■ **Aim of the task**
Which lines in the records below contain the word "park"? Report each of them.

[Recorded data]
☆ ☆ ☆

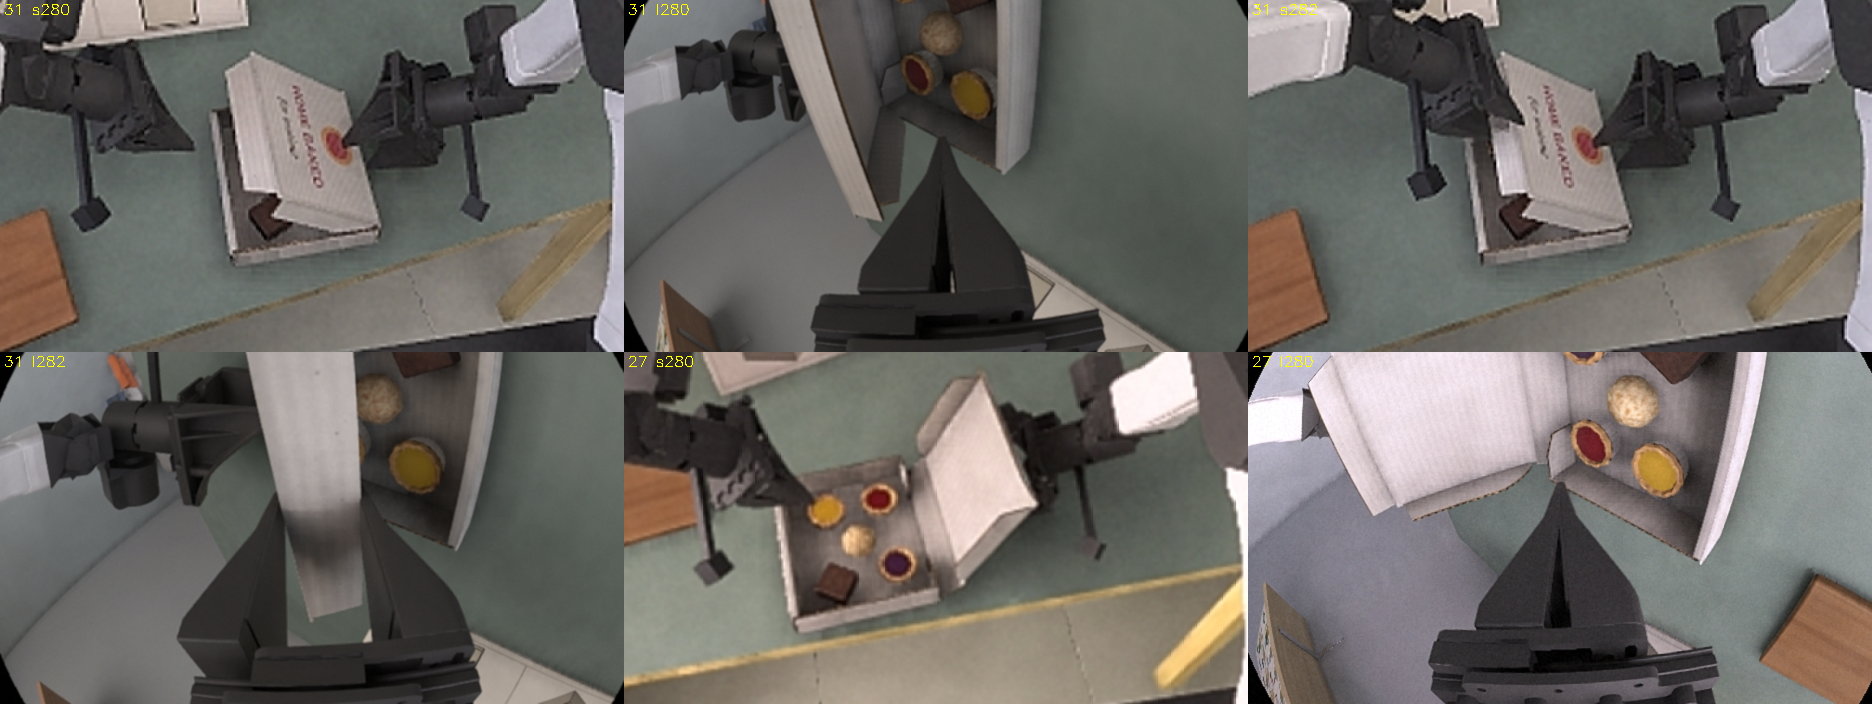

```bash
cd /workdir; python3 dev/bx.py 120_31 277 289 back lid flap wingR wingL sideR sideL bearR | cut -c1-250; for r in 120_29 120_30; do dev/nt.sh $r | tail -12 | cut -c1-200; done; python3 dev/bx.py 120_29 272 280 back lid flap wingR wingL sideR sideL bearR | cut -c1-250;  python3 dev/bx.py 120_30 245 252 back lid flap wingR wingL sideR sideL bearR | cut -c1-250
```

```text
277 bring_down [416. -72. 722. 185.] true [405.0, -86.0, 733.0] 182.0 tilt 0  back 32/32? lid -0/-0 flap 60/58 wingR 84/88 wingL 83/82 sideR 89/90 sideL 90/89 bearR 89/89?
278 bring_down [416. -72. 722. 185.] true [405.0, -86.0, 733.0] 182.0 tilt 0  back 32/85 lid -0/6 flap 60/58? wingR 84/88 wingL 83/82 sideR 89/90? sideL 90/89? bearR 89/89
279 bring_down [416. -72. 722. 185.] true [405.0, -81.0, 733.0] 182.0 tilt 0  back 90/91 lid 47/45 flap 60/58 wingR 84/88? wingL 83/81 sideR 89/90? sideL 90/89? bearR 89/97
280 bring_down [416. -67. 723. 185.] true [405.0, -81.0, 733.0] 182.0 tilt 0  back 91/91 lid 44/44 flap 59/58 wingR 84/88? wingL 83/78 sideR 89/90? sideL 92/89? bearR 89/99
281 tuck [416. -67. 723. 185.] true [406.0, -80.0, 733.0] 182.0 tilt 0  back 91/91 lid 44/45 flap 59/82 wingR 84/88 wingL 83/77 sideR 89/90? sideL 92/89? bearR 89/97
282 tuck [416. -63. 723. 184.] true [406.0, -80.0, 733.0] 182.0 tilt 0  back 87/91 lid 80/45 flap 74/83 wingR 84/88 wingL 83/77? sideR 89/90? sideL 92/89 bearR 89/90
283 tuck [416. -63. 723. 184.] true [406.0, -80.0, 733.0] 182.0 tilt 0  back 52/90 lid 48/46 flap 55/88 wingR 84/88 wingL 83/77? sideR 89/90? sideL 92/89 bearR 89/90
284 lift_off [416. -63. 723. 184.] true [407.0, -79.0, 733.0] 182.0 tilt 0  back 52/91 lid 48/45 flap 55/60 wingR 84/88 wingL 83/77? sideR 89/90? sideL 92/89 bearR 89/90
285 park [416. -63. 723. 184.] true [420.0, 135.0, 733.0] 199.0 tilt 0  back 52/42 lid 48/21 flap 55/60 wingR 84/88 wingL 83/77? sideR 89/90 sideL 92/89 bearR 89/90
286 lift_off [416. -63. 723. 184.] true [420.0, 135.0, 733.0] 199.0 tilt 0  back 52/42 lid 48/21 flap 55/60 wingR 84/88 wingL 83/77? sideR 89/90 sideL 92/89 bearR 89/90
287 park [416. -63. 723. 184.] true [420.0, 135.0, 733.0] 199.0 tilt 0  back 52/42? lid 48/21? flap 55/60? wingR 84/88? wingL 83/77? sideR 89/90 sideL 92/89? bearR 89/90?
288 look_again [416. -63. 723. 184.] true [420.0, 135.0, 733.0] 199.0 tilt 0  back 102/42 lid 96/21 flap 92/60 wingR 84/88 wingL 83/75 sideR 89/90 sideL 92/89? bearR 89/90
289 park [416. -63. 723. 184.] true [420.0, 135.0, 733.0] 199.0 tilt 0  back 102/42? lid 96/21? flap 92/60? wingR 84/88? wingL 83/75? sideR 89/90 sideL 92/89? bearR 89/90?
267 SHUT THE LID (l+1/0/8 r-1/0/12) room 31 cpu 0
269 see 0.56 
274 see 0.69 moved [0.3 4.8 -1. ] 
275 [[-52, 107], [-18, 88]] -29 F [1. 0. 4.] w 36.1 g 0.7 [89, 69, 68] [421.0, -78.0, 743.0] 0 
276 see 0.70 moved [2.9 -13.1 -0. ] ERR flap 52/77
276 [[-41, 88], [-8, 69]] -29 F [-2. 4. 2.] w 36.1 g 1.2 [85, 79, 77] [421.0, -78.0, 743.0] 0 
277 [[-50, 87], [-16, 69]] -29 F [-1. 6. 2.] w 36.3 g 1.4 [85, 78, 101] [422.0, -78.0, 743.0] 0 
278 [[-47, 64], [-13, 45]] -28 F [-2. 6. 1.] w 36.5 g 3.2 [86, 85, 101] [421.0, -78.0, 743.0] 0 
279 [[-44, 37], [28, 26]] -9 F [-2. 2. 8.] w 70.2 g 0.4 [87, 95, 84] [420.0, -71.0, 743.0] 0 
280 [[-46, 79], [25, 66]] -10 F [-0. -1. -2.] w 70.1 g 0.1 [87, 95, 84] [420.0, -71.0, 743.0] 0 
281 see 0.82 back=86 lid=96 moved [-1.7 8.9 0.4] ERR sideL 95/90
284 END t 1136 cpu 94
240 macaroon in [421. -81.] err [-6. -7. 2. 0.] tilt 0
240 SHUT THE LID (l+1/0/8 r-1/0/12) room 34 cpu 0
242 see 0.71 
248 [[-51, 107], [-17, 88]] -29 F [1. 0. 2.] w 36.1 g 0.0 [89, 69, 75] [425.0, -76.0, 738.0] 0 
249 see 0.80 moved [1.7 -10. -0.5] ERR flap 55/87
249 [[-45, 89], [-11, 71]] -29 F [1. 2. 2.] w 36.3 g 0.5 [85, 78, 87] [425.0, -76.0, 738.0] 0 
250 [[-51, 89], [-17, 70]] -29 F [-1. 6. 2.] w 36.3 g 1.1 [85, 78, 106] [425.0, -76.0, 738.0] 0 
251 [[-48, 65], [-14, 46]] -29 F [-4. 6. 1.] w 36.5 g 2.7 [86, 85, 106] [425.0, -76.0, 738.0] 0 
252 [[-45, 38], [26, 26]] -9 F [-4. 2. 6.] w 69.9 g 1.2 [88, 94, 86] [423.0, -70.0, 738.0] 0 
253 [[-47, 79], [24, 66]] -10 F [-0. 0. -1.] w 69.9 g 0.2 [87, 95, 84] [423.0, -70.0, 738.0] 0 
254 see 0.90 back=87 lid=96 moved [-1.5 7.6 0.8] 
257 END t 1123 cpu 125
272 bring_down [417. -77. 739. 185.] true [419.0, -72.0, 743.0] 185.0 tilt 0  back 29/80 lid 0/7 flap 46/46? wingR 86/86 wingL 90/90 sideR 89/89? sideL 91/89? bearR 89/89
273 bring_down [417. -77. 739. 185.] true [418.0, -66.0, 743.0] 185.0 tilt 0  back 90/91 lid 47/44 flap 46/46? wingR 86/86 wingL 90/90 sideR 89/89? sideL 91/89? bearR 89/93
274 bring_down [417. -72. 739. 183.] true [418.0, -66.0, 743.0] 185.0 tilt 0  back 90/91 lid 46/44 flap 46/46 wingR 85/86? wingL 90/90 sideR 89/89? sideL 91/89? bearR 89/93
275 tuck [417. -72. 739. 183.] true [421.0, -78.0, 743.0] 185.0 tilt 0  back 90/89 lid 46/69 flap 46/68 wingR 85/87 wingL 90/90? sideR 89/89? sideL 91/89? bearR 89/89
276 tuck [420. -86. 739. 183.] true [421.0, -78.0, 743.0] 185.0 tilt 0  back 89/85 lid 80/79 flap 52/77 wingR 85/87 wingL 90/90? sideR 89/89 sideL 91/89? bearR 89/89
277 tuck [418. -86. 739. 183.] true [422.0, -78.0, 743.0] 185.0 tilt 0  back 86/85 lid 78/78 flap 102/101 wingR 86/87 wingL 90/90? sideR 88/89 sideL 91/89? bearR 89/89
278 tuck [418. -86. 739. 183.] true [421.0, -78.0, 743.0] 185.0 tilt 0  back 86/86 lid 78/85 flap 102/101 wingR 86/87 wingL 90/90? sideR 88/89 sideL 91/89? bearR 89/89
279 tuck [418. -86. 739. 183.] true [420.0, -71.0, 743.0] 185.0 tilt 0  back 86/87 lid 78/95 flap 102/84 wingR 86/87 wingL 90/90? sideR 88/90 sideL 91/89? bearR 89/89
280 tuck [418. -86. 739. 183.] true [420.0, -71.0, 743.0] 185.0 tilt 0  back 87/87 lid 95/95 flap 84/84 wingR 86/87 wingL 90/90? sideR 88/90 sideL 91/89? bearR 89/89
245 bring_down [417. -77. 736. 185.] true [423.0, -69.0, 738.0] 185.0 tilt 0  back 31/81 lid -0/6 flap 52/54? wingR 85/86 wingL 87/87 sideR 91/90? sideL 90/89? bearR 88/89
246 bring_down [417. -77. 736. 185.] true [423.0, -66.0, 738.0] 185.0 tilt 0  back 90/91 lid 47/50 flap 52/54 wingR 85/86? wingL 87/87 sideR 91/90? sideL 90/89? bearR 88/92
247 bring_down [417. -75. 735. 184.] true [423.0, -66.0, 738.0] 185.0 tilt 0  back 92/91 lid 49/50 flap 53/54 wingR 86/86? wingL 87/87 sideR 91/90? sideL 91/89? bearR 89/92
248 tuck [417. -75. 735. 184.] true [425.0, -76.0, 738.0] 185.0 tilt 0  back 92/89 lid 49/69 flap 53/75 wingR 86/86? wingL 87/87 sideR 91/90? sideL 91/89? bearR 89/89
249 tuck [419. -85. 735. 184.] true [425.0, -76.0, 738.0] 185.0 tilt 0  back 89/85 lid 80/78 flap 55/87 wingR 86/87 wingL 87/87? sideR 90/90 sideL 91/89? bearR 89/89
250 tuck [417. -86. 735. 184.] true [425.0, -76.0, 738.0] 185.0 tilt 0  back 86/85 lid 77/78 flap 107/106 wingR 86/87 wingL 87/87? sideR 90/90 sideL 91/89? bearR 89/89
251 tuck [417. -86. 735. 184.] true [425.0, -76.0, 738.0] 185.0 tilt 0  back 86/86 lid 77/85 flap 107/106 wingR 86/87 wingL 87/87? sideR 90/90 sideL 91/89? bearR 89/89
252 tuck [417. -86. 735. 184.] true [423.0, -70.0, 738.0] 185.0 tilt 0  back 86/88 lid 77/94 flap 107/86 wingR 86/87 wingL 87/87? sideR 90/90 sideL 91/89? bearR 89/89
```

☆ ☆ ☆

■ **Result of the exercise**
285 park [416. -63. 723. 184.] true [420.0, 135.0, 733.0] 199.0 tilt 0  back 52/42 lid 48/21 flap 55/60 wingR 84/88 wingL 83/77? sideR 89/90 sideL 92/89 bearR 89/90
287 park [416. -63. 723. 184.] true [420.0, 135.0, 733.0] 199.0 tilt 0  back 52/42? lid 48/21? flap 55/60? wingR 84/88? wingL 83/77? sideR 89/90 sideL 92/89? bearR 89/90?
289 park [416. -63. 723. 184.] true [420.0, 135.0, 733.0] 199.0 tilt 0  back 102/42? lid 96/21? flap 92/60? wingR 84/88? wingL 83/75? sideR 89/90 sideL 92/89? bearR 89/90?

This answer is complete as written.